La longueur du livre tout d'abord, aux environs de 1000 pages, 1070 pages exactement, une brique. Un pavé uniquement centré sur la maison, ses habitants, ses mystères, ses rituels. Une lecture stagnante…J'ai eu l'impression de déguster tout d'abord un plat succulent, un plat centré sur un seul met, dont le goût absolument unique a fini par devenir de plus en plus écoeurant. Jusqu'à l'indigestion. Ce que j'ai préféré dans le premier tiers du livre fut précisément les rares moments où nous voyons la Maison de l'extérieur, cela apporte des respirations bienvenues et un certain recul pour mieux se replonger dans la Maison ensuite.

L'ambiance ensuite, certes onirique, envoutante, captivante, voire ensorcelante, fantastique, mais une ambiance saturée, un huis-clos sentant le renfermé, le jus de chaussettes, la sueur froide et le café bouilli, une atmosphère poussiéreuse, poisseuse, qui a fini par me mettre mal à l'aise, à venir titiller ma claustrophobie et à venir réveiller l'aiguillon de la saudade, cet aiguillon qui me pique si souvent lorsque je n'ai pas ma dose de solitude et d'air libre, sans parler de ces enfants cabossés dont on ne cesse de regarder les déambulations, leur façon de ramper, de se mouvoir, de se chercher, de se battre…je ne me sentais pas à ma place et ne désirais qu'une chose : en sortir. La galerie des personnages est riche mais je n'ai pas réussi à m'attacher à ceux-ci, restant observatrice, extérieure dans cet intérieur…enfermée tout en étant tenue à distance. Ce qu'il y a de pire pour moi pour me mettre mal à l'aise.

Enfin, une lecture tellement énigmatique qu'elle m'a perdu. On sent qu'il y a de multiples références, à chaque page, à chaque citation postée en début de chapitre, des failles temporelles, des failles spatio-temporelles même, des boucles de temps circulaires, des références à de grands classiques tel que Alice au pays des merveilles (la seule que j'ai vraiment réussi à appréhender mais il y en a plein d'autres manifestement à côté desquelles je suis passée). Je suis consciente de sa richesse, consciente d'être passée à côté d'un phénomène, d'un livre qu'il est possible de relire de multiples fois en découvrant à chaque lecture des pépites, des clins d'oeil. J'en suis consciente mais je n'ai pas réussi à accrocher.

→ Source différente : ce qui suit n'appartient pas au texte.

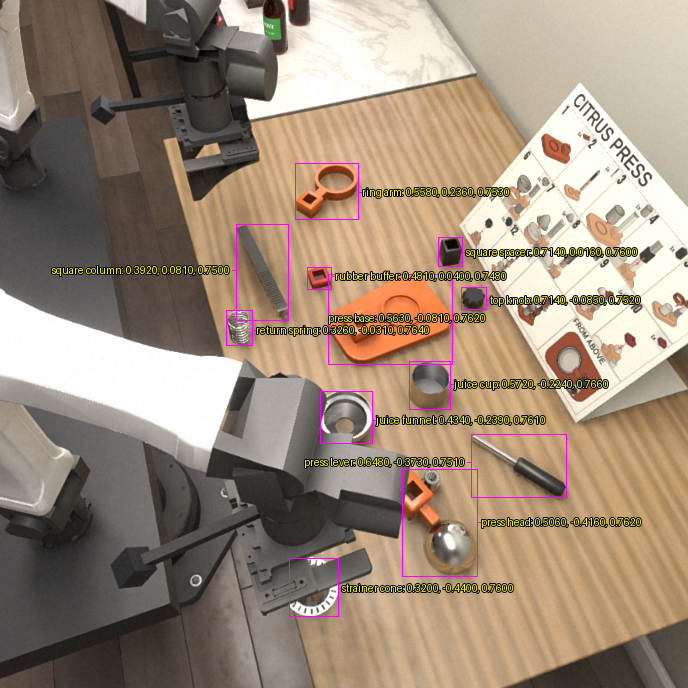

Cet abandon m'a posé question. Aurais-je perdu mon âme d'enfance et l'adolescente ? Ai-je oublier la magie et l'univers propre à cette période de la vie au point de m'en lasser lorsqu'un livre tel que celui-ci propose une immersion jusqu'au-boutiste dans cet âge d'or dont on ne veut jamais sortir, tel Peter Pan ? Pourquoi cet OVNI n'a pas fonctionné sur moi ? Pourquoi n'ai-je pas ressenti à la lecture de ce livre la nostalgie de l'adolescence ? Pourquoi ne me suis-je pas reconnu dans les tourments de ces adolescents ? le fallait-il d'ailleurs ?
Et puis je me suis dit qu'une expérience de littérature ne fonctionne pas avec tout le monde et c'est ce qui en fait sa richesse. Pour moi ce fut un sacré raté que je ne suis pas prête d'oublier, un raté si étrange, le livre étant riche de nombreuses et magnifiques fulgurances, de beautés incroyables, notamment dans la Forêt, sorte d''endroit imaginaire, qui comporte des passages merveilleux, Mariam Petrosyan a réellement une écriture fluide et intelligente, mais le tout m'a provoqué un malaise que je n'ai jamais éprouvé auparavant en lisant. Et c'est sans doute en cela que le livre est magistral, certains ont envie de s'y perdre et de se laisser porter, d'autres d'en comprendre toutes les facettes et d'intellectualiser l'expérience, certains comme moi sont tout simplement rejetés et vivent ce rejet non sans un certain malaise. Pas étonnant qu'il existe des forums, des groupes de discussions dans le monde entier à propos de ce livre…C'est exceptionnel d'avoir des ressentis si variés, des discussions si poussées, des analyses si fines, d'autant plus qu'il s'agit du premier roman de Mariam Petrosyan, premier roman qu'elle a mis dix ans à écrire.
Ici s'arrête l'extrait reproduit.